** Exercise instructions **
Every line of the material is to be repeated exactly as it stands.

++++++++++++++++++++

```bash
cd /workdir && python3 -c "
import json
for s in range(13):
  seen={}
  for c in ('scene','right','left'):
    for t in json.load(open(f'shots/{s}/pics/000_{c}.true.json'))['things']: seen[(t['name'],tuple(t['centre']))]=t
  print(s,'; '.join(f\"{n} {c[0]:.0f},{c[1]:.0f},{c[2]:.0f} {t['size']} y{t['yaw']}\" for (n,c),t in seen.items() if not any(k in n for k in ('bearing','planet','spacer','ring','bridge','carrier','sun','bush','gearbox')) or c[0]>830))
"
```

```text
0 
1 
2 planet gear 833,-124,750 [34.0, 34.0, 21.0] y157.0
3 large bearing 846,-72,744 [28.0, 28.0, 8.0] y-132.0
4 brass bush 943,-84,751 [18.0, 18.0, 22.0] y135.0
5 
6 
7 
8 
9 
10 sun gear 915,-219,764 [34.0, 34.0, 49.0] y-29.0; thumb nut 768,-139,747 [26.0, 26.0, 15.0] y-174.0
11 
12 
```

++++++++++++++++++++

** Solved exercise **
```bash
cd /workdir && python3 -c "
import json
for s in range(13):
  seen={}
  for c in ('scene','right','left'):
    for t in json.load(open(f'shots/{s}/pics/000_{c}.true.json'))['things']: seen[(t['name'],tuple(t['centre']))]=t
  print(s,'; '.join(f\"{n} {c[0]:.0f},{c[1]:.0f},{c[2]:.0f} {t['size']} y{t['yaw']}\" for (n,c),t in seen.items() if not any(k in n for k in ('bearing','planet','spacer','ring','bridge','carrier','sun','bush','gearbox')) or c[0]>830))
"
```

```text
0 
1 
2 planet gear 833,-124,750 [34.0, 34.0, 21.0] y157.0
3 large bearing 846,-72,744 [28.0, 28.0, 8.0] y-132.0
4 brass bush 943,-84,751 [18.0, 18.0, 22.0] y135.0
5 
6 
7 
8 
9 
10 sun gear 915,-219,764 [34.0, 34.0, 49.0] y-29.0; thumb nut 768,-139,747 [26.0, 26.0, 15.0] y-174.0
11 
12 
```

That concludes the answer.